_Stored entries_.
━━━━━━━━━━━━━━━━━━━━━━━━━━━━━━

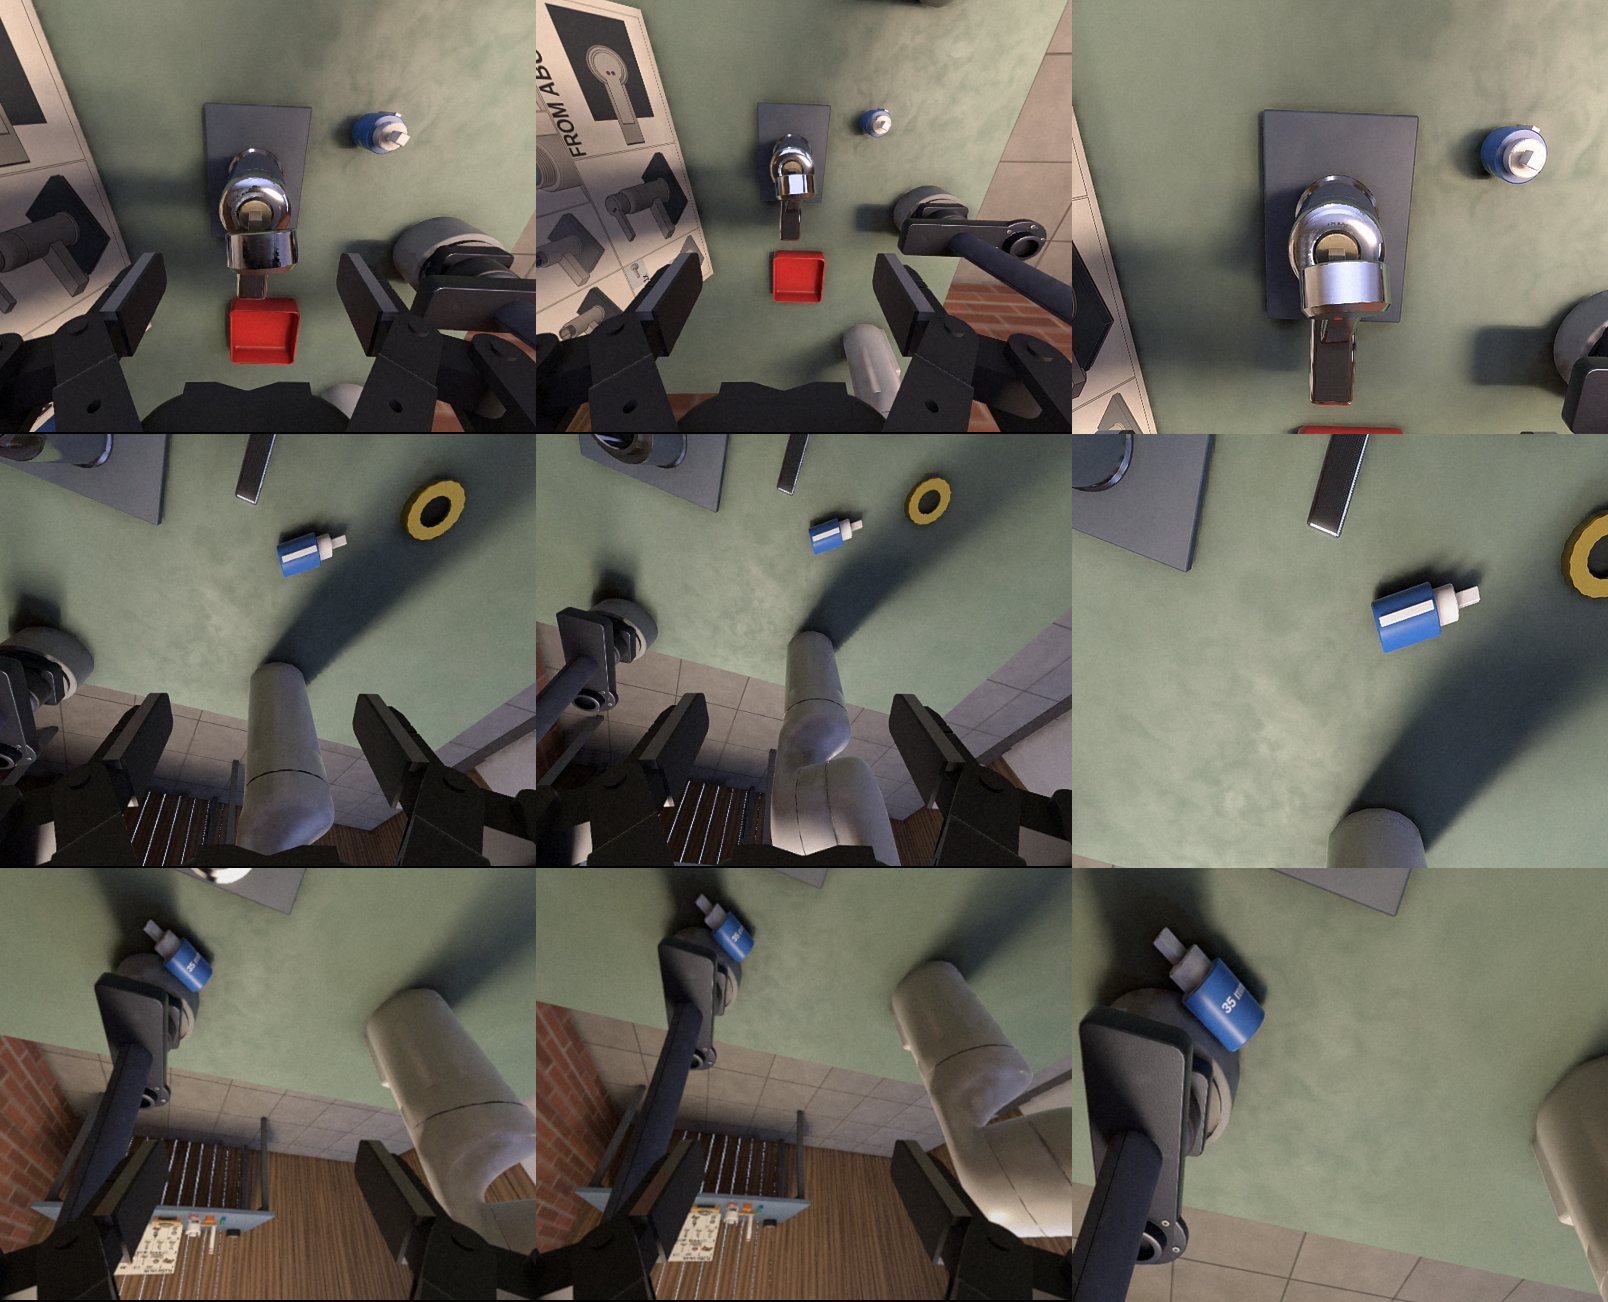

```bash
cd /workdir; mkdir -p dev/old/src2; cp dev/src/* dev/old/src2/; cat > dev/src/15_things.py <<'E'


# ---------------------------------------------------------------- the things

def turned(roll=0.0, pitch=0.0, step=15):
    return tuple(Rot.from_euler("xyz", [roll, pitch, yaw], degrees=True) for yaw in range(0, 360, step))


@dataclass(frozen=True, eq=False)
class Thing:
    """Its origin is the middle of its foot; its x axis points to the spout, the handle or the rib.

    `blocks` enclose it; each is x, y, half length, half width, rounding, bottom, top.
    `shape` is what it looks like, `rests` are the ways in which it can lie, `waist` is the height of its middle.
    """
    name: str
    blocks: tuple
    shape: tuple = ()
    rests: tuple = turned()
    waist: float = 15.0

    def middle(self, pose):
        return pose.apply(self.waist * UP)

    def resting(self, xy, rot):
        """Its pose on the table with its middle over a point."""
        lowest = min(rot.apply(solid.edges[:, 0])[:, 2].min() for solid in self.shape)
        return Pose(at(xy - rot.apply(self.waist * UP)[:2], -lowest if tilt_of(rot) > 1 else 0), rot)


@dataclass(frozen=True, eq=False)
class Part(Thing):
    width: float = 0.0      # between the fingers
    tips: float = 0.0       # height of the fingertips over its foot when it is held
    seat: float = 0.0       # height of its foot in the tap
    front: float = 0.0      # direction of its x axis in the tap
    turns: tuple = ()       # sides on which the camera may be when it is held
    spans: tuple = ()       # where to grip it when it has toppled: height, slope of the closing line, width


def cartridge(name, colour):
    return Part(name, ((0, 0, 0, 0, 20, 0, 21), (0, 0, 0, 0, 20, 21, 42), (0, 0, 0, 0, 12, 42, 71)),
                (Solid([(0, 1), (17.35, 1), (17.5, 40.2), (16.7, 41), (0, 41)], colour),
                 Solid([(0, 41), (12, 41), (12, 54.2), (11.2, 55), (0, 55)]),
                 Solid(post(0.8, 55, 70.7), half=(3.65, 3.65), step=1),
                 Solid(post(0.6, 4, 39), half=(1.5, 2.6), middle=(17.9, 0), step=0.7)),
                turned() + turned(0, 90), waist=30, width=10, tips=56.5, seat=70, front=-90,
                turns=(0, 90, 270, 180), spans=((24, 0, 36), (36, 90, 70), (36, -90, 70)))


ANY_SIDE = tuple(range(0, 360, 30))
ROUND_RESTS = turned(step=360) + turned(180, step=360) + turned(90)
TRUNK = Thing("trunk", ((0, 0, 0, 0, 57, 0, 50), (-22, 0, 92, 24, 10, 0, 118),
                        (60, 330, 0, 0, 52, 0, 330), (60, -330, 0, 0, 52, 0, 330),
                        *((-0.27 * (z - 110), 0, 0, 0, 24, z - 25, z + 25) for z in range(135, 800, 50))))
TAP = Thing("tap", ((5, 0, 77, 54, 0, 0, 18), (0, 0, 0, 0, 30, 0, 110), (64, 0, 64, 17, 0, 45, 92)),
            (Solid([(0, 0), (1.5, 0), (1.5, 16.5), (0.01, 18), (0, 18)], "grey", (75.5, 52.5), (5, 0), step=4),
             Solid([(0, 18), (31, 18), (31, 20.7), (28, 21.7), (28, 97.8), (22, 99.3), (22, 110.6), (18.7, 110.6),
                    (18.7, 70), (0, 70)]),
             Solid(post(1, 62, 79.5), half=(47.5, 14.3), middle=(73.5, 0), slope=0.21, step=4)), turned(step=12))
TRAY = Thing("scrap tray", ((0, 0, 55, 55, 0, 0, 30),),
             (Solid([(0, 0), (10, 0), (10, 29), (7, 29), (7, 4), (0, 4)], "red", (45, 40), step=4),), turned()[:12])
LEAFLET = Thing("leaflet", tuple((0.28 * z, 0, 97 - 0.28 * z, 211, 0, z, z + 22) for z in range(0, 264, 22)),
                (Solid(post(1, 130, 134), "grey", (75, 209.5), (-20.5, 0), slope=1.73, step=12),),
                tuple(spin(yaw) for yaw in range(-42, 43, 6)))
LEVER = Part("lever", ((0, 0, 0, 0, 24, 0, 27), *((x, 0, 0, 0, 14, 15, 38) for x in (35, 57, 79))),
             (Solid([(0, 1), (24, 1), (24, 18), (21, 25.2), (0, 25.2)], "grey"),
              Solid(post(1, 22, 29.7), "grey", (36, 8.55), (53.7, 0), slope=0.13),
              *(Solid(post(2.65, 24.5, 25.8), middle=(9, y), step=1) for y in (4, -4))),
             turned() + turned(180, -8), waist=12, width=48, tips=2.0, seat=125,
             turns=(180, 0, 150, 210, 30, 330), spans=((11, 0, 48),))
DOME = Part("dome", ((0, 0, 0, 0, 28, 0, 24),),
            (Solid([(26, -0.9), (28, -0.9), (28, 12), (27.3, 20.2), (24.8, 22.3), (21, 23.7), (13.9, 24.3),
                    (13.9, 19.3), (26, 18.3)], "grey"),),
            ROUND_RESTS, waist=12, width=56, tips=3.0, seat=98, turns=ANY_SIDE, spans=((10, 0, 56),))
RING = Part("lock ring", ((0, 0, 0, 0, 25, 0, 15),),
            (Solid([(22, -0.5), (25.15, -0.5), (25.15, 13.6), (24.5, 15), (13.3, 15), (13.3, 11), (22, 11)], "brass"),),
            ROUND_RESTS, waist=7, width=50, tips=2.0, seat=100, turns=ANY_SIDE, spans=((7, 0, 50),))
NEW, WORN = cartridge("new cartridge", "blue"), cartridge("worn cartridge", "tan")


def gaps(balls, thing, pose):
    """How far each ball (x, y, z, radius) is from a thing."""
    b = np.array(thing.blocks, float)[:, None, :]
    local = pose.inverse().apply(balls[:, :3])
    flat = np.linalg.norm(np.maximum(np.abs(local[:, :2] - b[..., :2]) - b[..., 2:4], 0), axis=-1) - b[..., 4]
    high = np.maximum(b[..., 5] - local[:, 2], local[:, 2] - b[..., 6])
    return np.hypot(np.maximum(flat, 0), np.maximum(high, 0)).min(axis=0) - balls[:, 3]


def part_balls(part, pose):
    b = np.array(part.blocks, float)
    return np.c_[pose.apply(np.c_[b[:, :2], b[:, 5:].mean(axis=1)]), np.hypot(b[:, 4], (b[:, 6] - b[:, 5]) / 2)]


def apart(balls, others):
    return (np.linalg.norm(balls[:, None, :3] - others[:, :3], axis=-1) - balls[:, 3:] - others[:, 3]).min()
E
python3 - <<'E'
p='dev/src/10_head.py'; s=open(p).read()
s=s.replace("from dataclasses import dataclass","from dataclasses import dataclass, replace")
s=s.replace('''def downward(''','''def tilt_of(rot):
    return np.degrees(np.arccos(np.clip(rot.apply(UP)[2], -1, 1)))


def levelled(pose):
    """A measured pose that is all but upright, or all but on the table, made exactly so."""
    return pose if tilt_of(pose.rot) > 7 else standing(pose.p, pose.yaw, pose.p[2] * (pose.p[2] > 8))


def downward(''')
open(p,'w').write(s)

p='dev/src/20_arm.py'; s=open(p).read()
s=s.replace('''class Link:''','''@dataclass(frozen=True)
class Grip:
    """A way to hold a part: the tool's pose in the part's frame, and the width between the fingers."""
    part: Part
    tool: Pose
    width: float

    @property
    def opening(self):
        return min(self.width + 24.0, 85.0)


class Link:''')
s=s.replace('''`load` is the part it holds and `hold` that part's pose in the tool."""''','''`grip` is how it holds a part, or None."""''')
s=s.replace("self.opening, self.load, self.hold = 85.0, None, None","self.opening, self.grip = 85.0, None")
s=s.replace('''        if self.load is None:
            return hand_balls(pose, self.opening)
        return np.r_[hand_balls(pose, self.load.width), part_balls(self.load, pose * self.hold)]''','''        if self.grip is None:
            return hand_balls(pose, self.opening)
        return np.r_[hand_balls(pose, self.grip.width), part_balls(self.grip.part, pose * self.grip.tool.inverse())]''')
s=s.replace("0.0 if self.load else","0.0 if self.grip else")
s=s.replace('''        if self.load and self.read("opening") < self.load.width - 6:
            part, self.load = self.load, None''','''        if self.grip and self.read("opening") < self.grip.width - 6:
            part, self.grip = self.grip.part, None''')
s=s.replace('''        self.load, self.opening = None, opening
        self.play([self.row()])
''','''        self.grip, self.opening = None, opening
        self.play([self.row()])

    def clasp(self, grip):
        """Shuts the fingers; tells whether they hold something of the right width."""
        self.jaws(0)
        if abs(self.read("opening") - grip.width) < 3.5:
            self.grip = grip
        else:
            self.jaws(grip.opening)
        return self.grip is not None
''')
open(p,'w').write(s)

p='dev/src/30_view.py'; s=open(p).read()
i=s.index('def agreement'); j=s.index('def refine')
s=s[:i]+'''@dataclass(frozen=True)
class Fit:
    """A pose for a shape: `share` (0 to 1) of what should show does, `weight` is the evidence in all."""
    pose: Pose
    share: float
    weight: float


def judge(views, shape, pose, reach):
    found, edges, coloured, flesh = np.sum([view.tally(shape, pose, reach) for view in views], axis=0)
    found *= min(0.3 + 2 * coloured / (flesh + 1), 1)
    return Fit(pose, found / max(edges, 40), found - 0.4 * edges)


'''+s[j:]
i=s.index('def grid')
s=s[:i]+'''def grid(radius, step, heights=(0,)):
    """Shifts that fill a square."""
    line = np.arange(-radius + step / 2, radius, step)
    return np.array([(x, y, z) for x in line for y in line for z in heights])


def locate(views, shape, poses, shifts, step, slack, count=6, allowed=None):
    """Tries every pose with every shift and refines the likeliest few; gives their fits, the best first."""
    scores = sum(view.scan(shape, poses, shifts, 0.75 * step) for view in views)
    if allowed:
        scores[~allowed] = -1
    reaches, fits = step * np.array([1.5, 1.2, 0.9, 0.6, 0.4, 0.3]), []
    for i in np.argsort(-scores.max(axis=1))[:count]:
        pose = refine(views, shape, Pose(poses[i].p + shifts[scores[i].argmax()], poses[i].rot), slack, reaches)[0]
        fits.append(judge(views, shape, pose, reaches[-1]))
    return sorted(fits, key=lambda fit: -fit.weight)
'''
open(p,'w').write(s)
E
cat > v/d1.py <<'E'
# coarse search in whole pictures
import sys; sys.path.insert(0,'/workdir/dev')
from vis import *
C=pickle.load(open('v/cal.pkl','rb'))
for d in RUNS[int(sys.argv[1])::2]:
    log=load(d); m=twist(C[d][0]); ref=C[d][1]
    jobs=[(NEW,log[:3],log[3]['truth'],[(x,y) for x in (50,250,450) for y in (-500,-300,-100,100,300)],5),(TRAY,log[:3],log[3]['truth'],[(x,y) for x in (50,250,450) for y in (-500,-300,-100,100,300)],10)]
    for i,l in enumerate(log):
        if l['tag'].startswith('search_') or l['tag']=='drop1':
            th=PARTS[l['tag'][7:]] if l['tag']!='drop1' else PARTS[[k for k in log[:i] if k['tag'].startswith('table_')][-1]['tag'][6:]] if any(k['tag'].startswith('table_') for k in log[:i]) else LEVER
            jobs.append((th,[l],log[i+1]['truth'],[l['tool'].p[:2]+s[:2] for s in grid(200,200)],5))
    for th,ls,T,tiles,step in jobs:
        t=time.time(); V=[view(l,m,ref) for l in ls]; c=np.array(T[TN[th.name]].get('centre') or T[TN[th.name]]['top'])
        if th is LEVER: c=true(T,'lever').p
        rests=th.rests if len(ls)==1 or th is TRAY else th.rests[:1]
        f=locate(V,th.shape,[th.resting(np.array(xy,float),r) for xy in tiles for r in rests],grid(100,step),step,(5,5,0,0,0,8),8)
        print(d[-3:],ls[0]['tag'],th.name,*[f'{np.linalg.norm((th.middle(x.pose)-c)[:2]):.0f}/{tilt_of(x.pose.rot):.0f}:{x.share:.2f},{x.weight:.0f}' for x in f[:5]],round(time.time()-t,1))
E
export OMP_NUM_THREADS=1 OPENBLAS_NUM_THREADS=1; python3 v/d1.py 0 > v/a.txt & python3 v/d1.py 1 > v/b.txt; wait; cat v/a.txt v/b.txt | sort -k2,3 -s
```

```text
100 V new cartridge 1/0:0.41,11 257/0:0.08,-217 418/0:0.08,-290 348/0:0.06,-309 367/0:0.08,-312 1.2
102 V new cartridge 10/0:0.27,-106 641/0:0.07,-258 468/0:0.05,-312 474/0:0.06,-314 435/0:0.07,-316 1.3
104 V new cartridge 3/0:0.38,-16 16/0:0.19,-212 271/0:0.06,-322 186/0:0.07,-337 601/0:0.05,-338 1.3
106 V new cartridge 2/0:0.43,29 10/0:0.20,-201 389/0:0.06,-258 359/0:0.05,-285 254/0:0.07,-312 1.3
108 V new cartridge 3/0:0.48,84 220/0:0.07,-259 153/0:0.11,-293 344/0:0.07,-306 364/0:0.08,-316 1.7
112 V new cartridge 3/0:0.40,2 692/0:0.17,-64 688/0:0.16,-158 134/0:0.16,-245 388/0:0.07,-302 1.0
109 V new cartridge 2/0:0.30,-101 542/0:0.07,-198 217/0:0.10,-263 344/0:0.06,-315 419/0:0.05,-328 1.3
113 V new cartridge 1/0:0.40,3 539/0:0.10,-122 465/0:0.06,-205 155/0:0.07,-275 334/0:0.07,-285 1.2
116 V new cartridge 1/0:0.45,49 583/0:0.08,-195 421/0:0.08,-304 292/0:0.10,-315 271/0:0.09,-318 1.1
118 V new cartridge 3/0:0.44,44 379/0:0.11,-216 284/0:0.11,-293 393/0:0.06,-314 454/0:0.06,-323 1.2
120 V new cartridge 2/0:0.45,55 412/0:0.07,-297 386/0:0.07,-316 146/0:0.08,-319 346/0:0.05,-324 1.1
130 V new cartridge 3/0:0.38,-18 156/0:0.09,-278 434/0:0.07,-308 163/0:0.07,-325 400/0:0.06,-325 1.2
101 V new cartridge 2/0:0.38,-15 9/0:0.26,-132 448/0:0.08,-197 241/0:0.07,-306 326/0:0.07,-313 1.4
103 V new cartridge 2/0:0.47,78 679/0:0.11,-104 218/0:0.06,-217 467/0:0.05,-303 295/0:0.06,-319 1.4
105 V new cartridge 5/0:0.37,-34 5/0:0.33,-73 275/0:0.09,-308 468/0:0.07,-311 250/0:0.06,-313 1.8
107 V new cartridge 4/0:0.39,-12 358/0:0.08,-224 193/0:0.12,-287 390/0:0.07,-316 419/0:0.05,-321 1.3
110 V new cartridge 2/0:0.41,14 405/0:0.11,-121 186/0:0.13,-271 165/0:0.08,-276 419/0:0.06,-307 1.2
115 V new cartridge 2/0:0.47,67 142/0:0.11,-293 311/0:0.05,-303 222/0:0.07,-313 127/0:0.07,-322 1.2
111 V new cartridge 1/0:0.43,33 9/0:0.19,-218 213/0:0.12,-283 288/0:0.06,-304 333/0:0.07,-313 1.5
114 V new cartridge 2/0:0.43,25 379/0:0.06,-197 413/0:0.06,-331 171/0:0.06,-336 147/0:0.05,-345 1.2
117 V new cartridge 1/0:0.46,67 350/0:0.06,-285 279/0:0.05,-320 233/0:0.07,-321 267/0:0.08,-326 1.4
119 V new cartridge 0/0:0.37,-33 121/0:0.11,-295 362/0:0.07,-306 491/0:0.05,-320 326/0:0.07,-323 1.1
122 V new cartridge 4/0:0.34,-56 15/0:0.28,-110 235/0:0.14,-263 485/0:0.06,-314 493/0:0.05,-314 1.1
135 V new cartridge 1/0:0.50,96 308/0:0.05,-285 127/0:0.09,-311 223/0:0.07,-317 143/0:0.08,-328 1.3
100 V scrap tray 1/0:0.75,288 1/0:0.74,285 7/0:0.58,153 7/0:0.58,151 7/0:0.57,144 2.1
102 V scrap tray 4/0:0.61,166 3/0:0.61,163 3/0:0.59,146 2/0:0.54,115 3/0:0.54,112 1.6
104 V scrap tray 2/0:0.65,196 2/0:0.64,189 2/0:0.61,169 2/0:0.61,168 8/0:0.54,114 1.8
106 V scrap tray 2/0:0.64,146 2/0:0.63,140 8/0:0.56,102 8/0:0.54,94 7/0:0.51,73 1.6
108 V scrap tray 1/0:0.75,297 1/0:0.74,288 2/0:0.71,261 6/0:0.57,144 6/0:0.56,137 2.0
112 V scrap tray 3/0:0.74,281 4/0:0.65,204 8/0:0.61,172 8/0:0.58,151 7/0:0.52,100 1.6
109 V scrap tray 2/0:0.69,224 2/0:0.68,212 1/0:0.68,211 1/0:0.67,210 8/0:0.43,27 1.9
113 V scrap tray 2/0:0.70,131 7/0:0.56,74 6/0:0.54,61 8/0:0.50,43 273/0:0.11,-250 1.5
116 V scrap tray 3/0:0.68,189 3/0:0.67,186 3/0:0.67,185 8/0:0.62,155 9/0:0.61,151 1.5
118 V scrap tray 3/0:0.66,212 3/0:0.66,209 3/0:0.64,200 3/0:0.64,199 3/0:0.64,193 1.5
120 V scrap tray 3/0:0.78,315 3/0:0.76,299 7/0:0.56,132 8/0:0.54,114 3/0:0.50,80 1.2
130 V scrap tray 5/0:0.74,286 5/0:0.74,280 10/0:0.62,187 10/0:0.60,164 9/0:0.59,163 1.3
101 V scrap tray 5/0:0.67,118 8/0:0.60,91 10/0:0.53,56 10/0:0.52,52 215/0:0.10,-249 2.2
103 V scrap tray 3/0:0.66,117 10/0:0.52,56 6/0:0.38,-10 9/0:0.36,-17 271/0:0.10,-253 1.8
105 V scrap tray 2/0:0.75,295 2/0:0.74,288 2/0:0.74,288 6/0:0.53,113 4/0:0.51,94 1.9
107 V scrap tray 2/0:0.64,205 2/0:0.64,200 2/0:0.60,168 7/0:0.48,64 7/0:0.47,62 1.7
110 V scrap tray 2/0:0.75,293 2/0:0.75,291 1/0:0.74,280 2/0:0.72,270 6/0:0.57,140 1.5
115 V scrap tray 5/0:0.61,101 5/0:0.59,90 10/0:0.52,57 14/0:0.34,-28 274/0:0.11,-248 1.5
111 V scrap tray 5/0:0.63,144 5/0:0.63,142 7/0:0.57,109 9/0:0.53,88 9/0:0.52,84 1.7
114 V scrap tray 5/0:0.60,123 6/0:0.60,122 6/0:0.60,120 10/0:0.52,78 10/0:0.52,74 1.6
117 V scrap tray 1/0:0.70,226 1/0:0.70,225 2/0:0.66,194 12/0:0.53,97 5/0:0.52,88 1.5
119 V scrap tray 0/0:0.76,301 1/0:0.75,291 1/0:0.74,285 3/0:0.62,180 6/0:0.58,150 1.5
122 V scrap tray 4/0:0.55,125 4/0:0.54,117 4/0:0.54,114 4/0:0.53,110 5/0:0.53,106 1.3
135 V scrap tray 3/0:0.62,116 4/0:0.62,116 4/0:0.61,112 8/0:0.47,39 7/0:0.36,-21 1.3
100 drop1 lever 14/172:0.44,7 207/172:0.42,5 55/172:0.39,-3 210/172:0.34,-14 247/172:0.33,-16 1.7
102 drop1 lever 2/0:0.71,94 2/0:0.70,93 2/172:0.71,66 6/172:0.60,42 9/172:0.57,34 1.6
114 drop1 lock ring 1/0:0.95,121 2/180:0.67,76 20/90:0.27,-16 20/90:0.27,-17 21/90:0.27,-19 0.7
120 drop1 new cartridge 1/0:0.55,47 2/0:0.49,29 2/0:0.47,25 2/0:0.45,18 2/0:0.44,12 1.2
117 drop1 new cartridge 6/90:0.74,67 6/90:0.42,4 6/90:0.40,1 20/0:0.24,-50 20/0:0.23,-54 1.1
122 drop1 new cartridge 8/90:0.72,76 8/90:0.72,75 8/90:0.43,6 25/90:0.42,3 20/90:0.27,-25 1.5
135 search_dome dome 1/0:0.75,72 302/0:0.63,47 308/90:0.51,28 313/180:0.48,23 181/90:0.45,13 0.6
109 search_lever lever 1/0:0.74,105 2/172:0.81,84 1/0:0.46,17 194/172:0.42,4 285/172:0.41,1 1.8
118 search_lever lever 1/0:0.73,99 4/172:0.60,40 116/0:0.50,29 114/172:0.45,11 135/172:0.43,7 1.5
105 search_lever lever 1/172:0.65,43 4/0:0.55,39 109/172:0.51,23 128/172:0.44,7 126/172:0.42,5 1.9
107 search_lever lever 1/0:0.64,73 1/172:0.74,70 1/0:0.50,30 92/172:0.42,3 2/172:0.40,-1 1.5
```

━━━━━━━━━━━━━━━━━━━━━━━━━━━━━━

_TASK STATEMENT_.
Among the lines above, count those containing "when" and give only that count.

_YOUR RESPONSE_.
3